Today, 89% of Spartanburg’s students have childhood immunizations, including measles, well below the 95% coverage needed to prevent the virus from spreading.

Statewide, kindergarten vaccination has fallen to 91% in the 2024-25 school year from 95% in 2019-20, according to the CDC. Nationally over the same time period, the percentage has dropped to 93% from 95%. Bell said at a recent weekly news conference that “exemptions have had a big role” in the outbreak.

The momentum is going in the wrong direction, said Dr. Dan Jernigan, who resigned in protest in August as the director of the National Center for Emerging and Zoonotic Infectious Diseases, which is part of the CDC.

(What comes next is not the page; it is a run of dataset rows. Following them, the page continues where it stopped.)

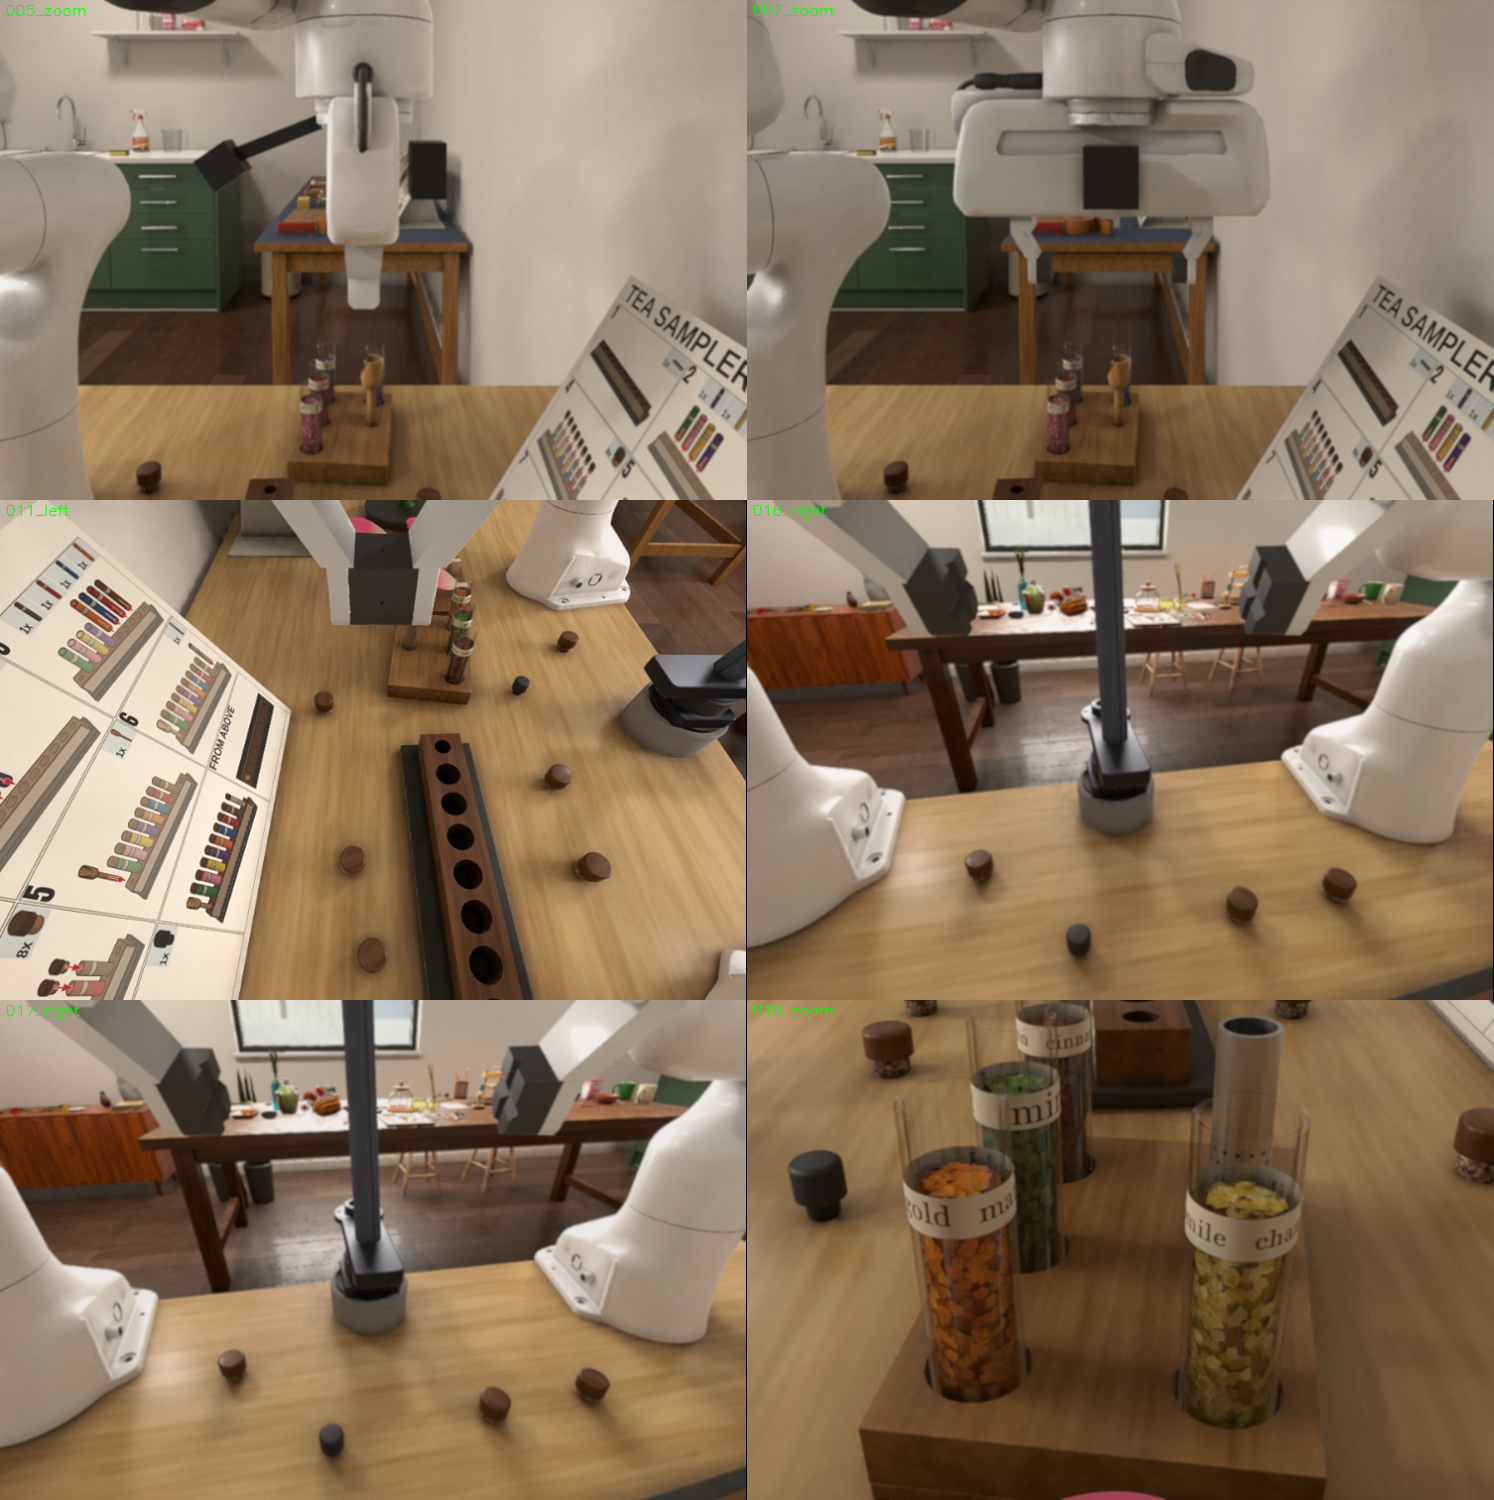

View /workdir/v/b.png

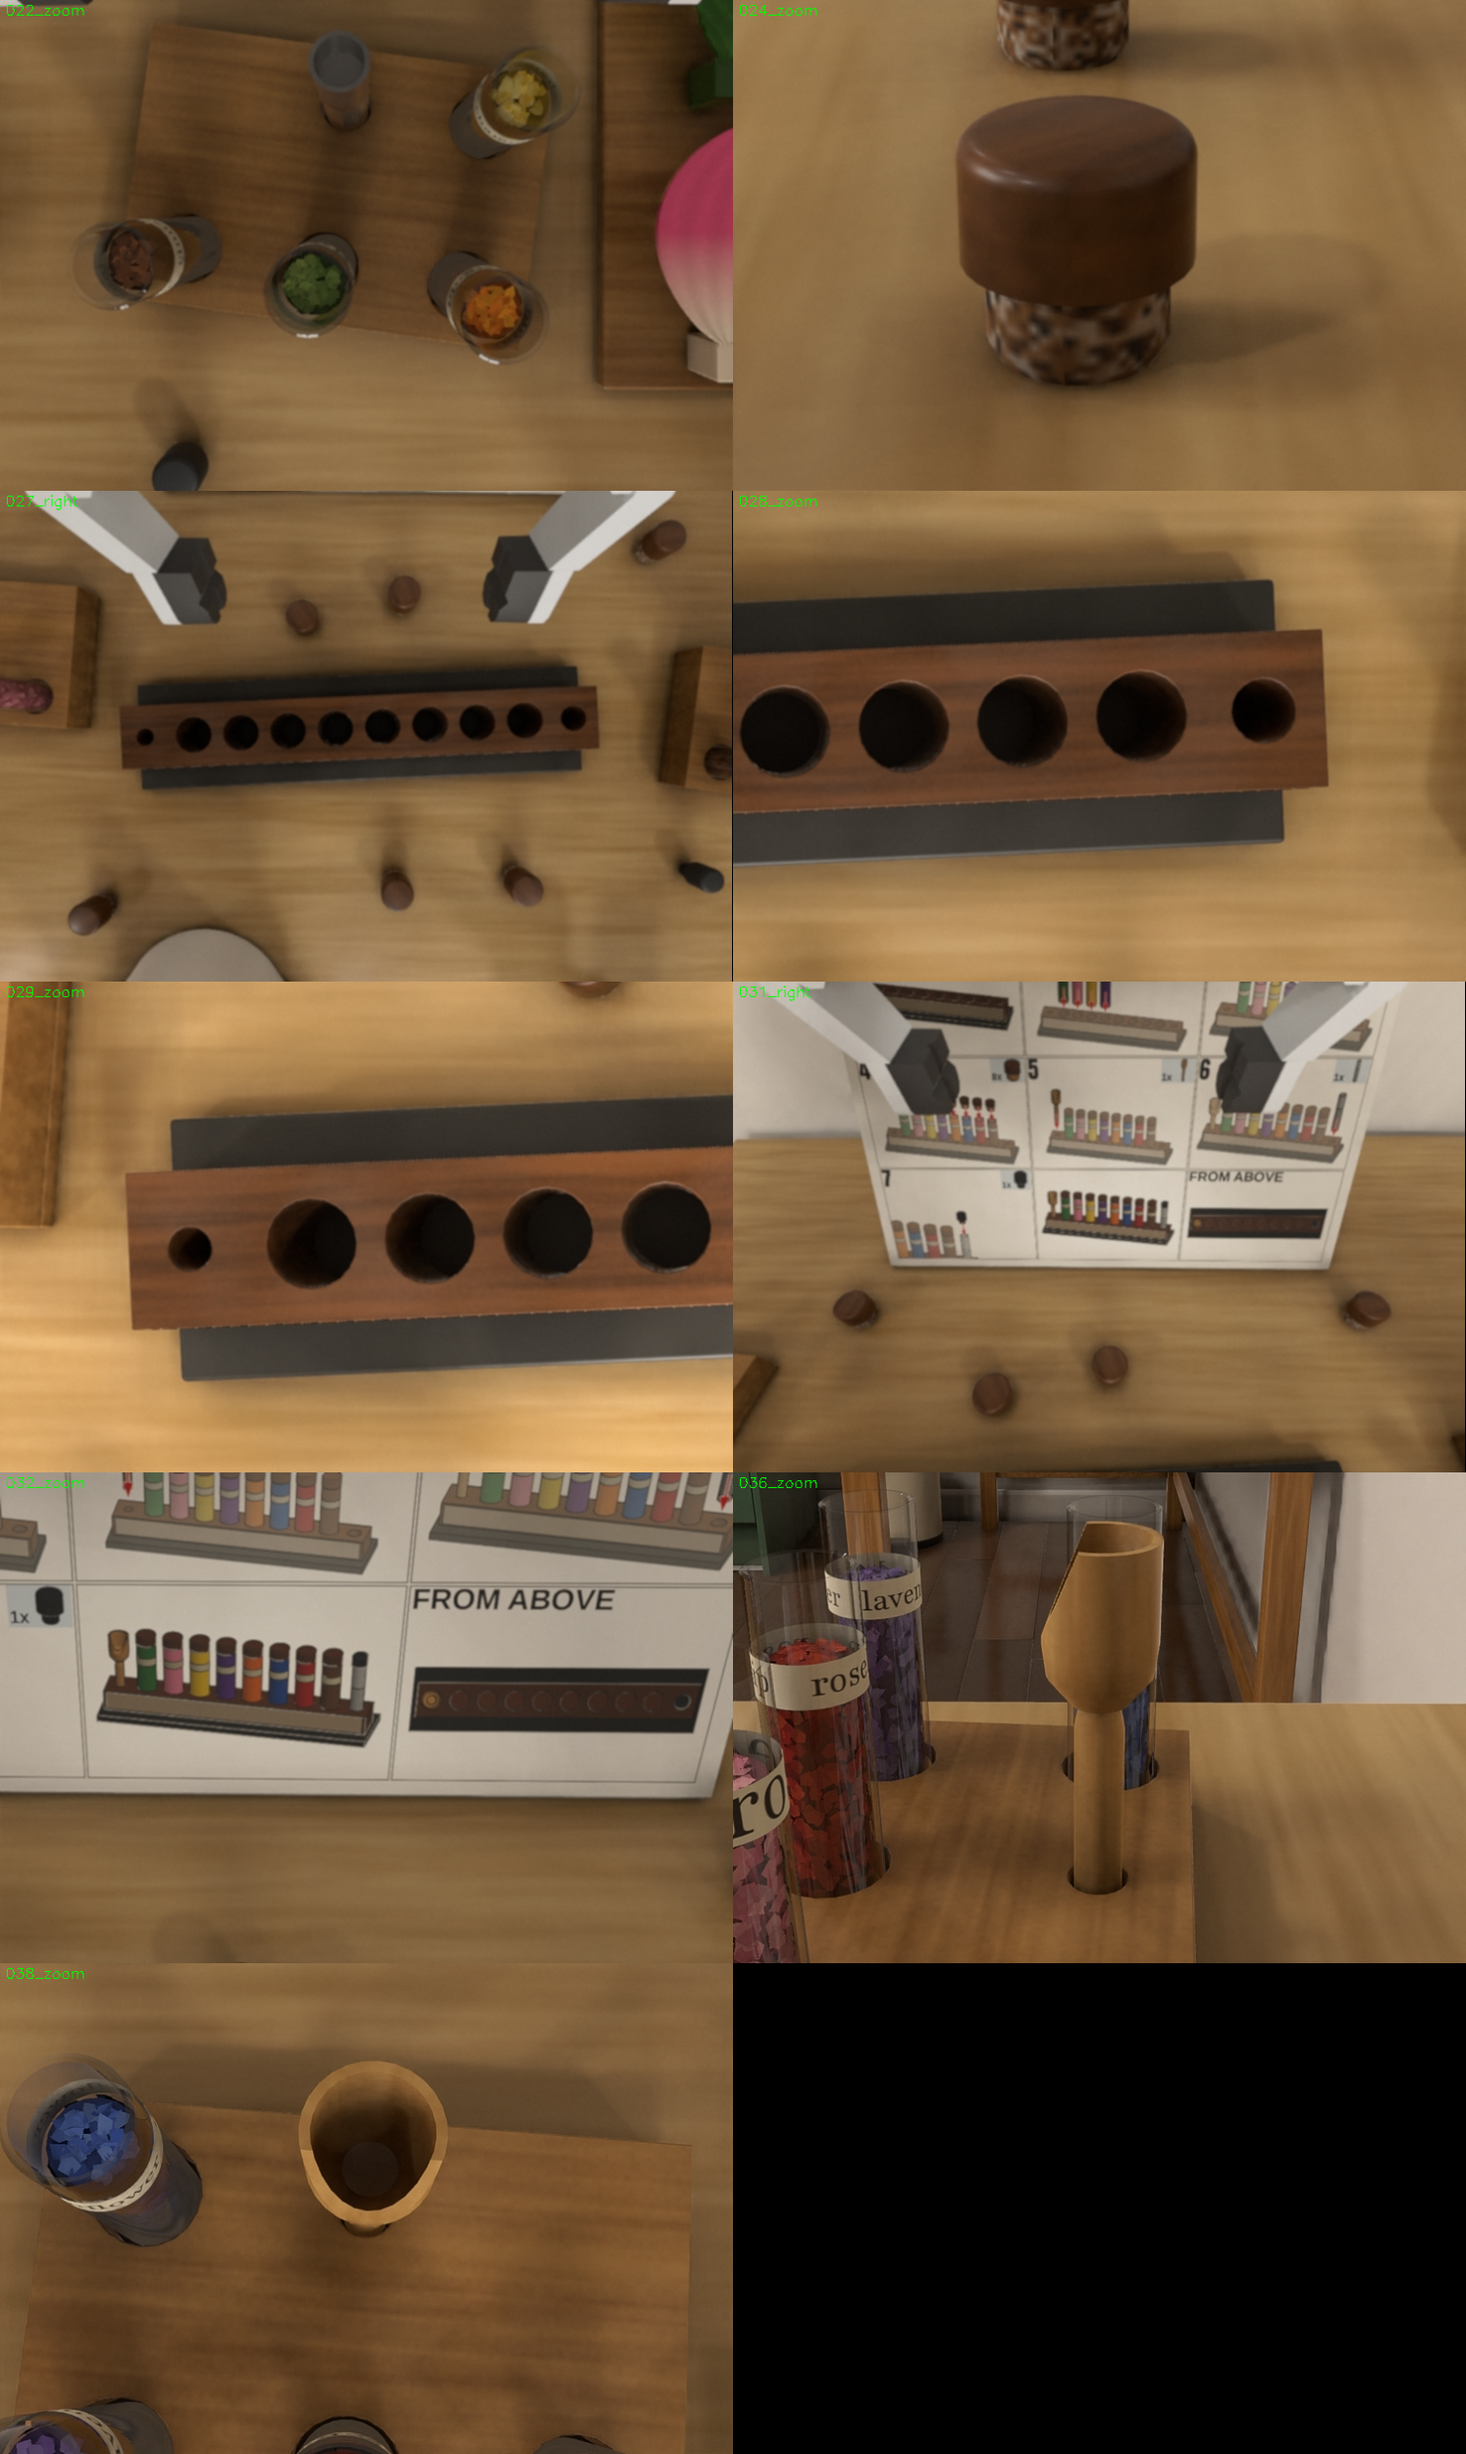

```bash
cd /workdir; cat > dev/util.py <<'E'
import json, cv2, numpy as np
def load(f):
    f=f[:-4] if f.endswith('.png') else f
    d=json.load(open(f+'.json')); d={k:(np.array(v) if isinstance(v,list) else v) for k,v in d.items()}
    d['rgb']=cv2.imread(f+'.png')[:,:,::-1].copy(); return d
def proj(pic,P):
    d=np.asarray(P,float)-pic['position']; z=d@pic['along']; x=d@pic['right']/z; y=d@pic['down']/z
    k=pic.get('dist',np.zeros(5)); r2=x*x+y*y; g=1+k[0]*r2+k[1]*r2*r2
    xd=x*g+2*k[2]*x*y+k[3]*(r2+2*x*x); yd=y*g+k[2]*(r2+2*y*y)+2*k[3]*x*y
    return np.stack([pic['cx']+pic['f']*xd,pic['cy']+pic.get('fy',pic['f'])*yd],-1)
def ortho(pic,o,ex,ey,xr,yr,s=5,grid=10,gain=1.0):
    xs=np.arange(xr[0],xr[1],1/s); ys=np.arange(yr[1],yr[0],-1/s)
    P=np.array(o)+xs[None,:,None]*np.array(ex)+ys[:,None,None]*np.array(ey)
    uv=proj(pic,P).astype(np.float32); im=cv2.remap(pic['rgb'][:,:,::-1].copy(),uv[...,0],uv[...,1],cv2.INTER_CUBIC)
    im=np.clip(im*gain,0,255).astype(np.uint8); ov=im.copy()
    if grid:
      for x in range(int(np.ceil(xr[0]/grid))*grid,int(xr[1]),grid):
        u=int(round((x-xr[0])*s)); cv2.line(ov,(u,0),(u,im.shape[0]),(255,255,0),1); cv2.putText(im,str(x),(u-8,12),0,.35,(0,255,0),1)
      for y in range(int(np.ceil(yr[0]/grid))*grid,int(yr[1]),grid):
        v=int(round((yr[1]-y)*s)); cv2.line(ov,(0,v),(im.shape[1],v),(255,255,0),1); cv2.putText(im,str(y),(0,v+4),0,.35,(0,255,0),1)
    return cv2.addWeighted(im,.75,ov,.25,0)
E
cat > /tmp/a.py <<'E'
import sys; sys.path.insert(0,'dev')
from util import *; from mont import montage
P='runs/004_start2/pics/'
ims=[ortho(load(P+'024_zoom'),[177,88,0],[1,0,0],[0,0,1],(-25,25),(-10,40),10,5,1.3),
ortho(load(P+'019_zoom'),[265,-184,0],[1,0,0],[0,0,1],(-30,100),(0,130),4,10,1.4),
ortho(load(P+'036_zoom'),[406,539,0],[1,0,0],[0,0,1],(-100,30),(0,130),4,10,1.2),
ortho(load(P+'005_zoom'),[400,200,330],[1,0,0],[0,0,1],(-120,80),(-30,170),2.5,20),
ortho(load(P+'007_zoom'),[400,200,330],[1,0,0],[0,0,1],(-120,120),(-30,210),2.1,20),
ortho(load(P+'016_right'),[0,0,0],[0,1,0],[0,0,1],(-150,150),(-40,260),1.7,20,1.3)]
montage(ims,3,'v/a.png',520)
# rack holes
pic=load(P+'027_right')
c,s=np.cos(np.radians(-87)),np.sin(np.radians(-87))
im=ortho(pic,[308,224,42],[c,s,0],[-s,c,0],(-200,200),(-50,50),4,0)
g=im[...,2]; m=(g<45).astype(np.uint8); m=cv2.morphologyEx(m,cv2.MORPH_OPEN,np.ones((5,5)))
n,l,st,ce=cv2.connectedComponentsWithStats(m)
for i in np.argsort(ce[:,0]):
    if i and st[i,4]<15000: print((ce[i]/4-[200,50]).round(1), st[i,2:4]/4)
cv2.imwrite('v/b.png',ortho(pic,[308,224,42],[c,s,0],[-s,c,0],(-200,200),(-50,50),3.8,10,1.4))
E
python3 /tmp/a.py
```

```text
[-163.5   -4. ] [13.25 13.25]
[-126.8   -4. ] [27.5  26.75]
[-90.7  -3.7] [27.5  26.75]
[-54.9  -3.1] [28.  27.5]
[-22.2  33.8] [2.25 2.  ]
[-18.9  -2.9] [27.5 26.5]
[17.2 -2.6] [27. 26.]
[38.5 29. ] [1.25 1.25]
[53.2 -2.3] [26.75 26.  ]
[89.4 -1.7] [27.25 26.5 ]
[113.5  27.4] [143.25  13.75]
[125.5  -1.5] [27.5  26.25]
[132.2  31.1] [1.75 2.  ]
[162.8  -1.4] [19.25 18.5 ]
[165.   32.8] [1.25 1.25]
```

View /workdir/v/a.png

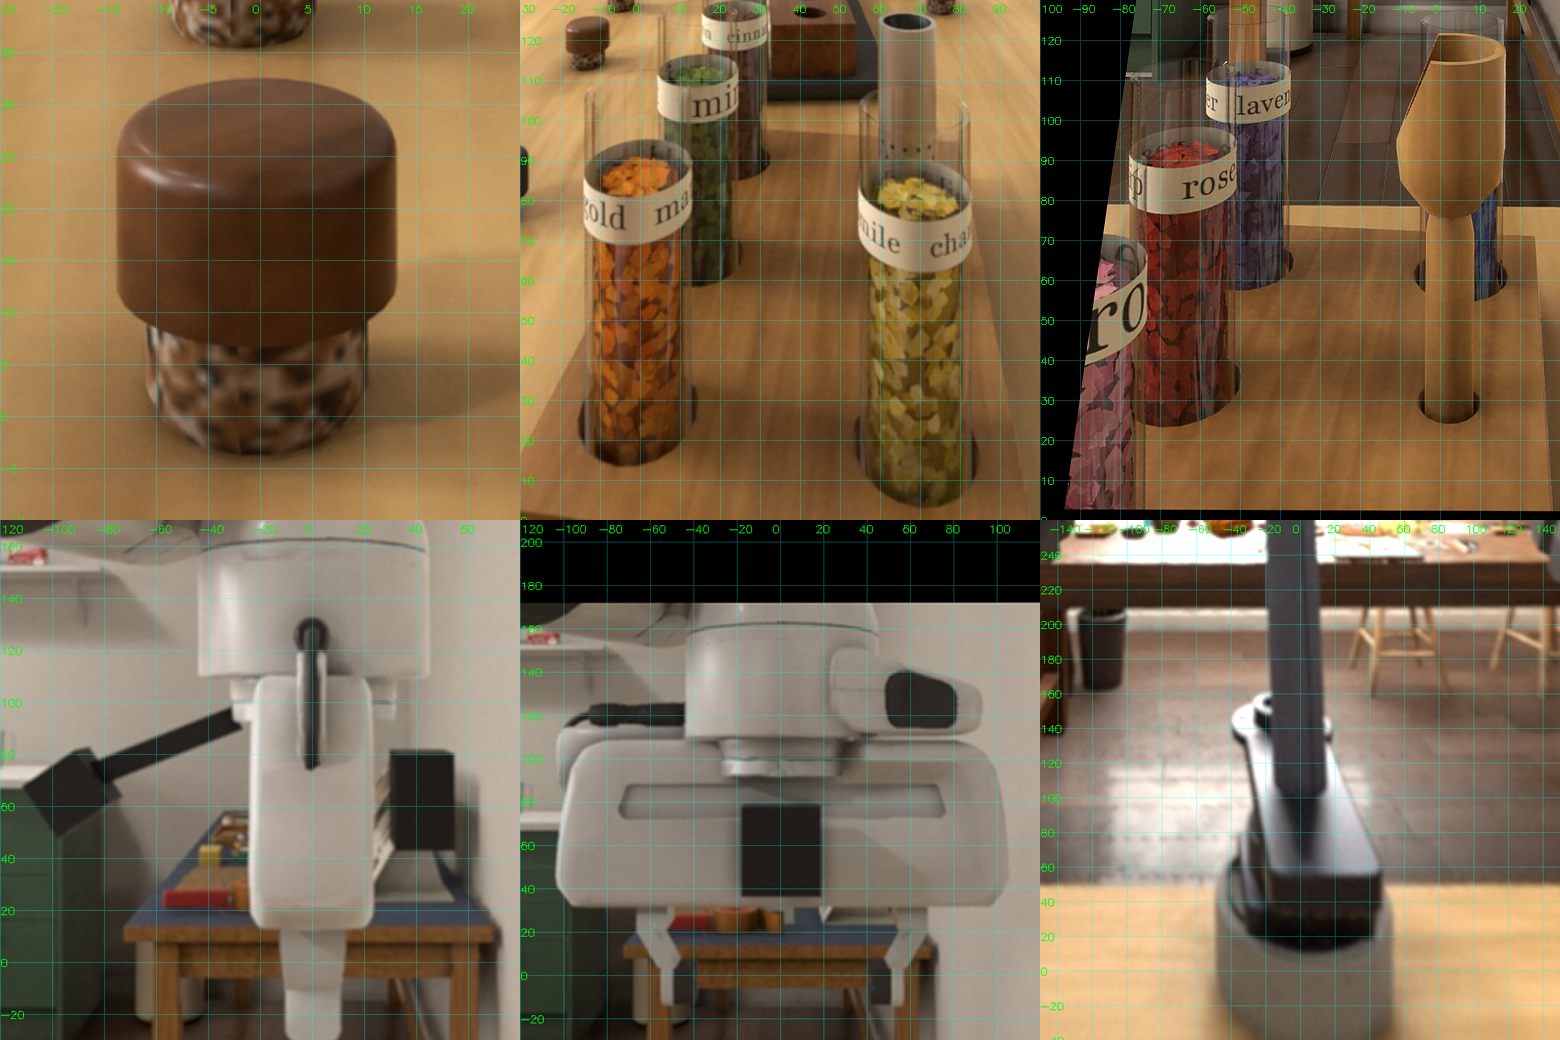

“You’ve got some people wanting to get rid of the baseline,” he said, “and for it to be purely voluntary.”

The uphill battle

There is some evidence that the outbreak has been scary enough – and state response effective enough – that people sought out vaccination. More than 16,800 doses of measles-mumps-rubella vaccine were administered statewide in January an increase of more than 40% from January 2025. In Spartanburg County, vaccinations rose by 162% in January 2026 from January 2025.

Each jab represents a hard-fought victory. Doctors must somehow talk to skeptical parents in a way that does not alienate them, said Dr. Joshua Brownlee, an assistant professor of pediatrics at the medical school at University of South Carolina, Greenville.

“You can’t be too finger-waggy,” he said. “You have to listen.”

The state has offered free vaccinations at health vans, parking them at a community center and churches. But the uptake has been disappointing. From October to mid-February, the vans have dispensed 71 doses of the measles vaccine, with 22 of them in children, the state said.

But people may be getting their vaccine behind closed doors, through doctors and pharmacies, said Jernigan. Public health authorities, he said, must offer shots, to some degree, on the down-low.

They must make sure that people “know how to get the vaccine in ways that they don’t have to show up and be in front of a camera,” Jernigan said. “They’re trying to meet people where they are, which is part of what you do in public health.”